2) 太阳能光伏电解水制氢和风电电解水制氢在考虑可再生能源投入的情况下其EROI,stnd和EROI,env略低于煤制氢,与天然气制氢接近,但在不考虑可再生能源投入时其EROI,stnd和EROI,env均远大于1. 因此,虽然可再生能源制氢目前在经济成本上处于劣势,但从能源投入回报的角度分析,其对社会可持续性能源供应具有重要意义.
3) 通过不确定性分析,得出决定煤和天然气制氢EROI的主要因素是制氢过程中煤和天然气的消耗量,通过改进工艺、提高原料品质可以相应提高两者的能源投入回报. 光伏和风电电解水制氢EROI主要受太阳辐照度、风能利用小时数等因素的影响,对可再生能源制氢技术的研究应该重点关注提高电能转换效率和系统寿命,国家政策也应有适当的倾斜.

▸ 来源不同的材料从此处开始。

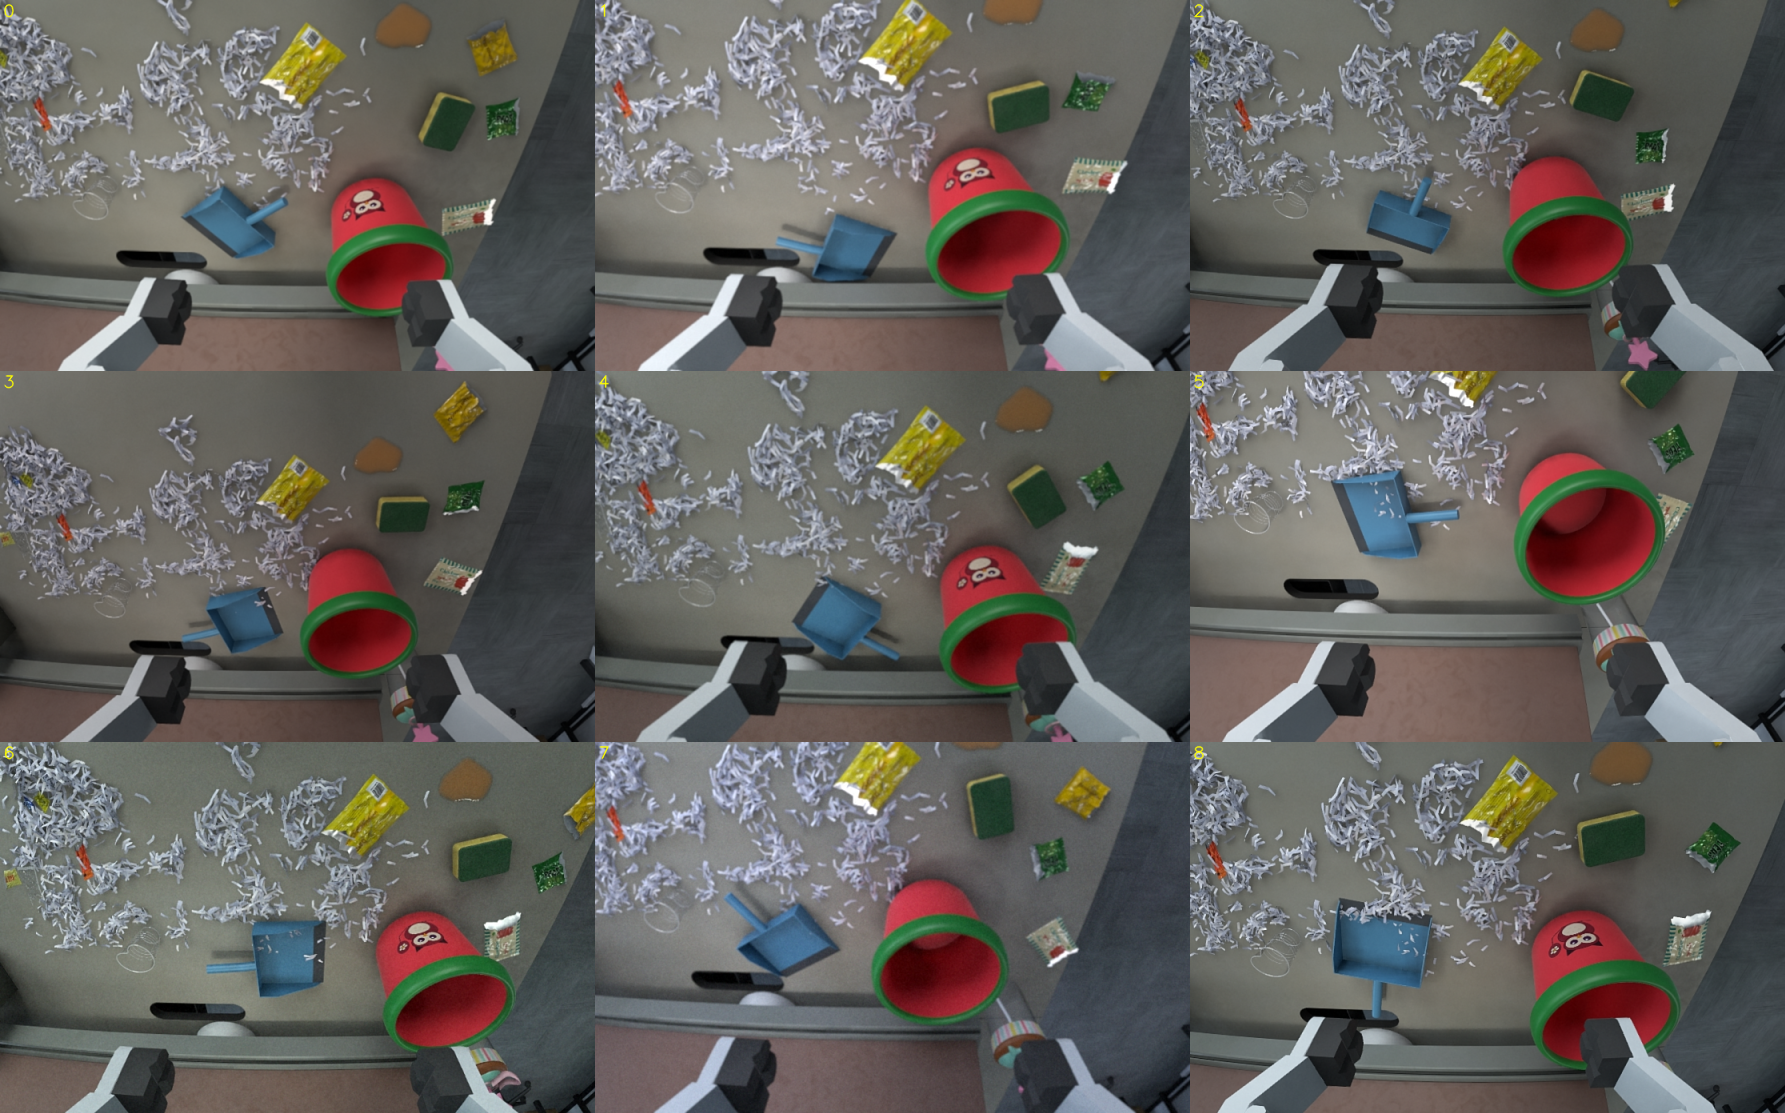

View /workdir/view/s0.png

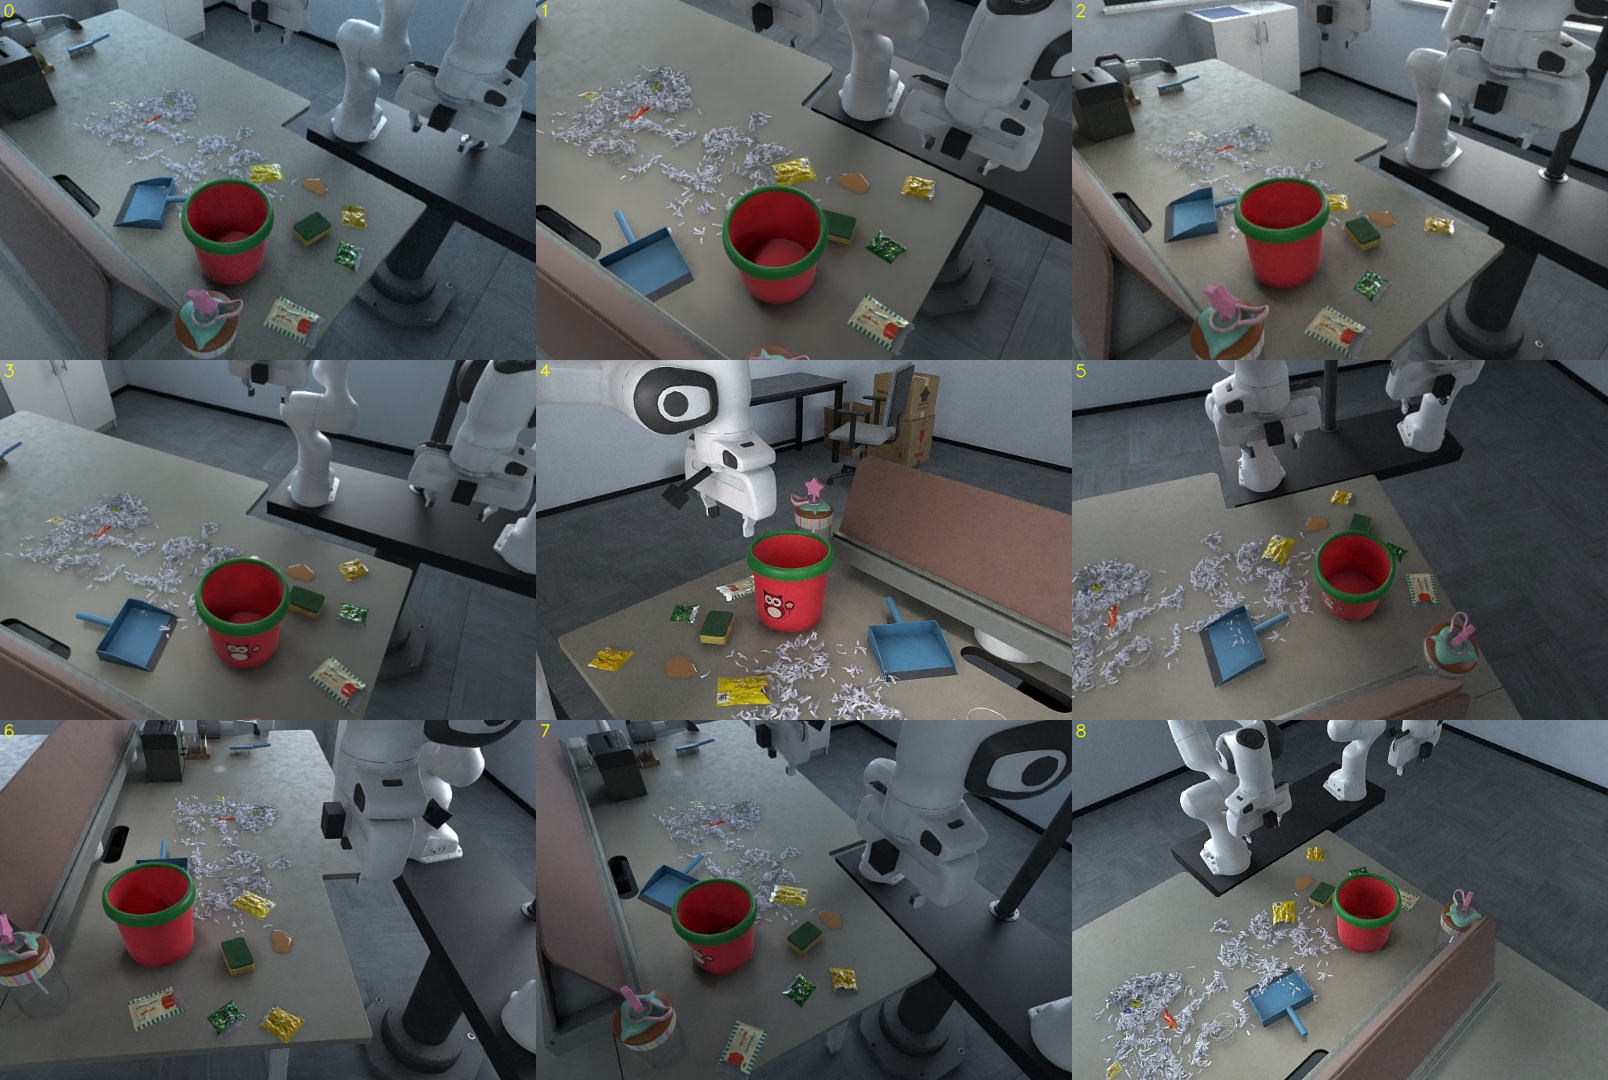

能源投入回报作为一种从实物流的角度分析能源生产效率的方法,可以作为传统经济评价方法的补充,在对能源生产活动进行分析时做出更加全面的评估. 本文研究的不足之处在于,并未将所有投入和产出都量化为能源形式,部分采用货币形式计算的投入和产出可能会使得计算结果存在一定偏差. 此外,未来还需结合最新的技术(碳捕捉与封存技术)以及最新的数据来完善此方面的研究.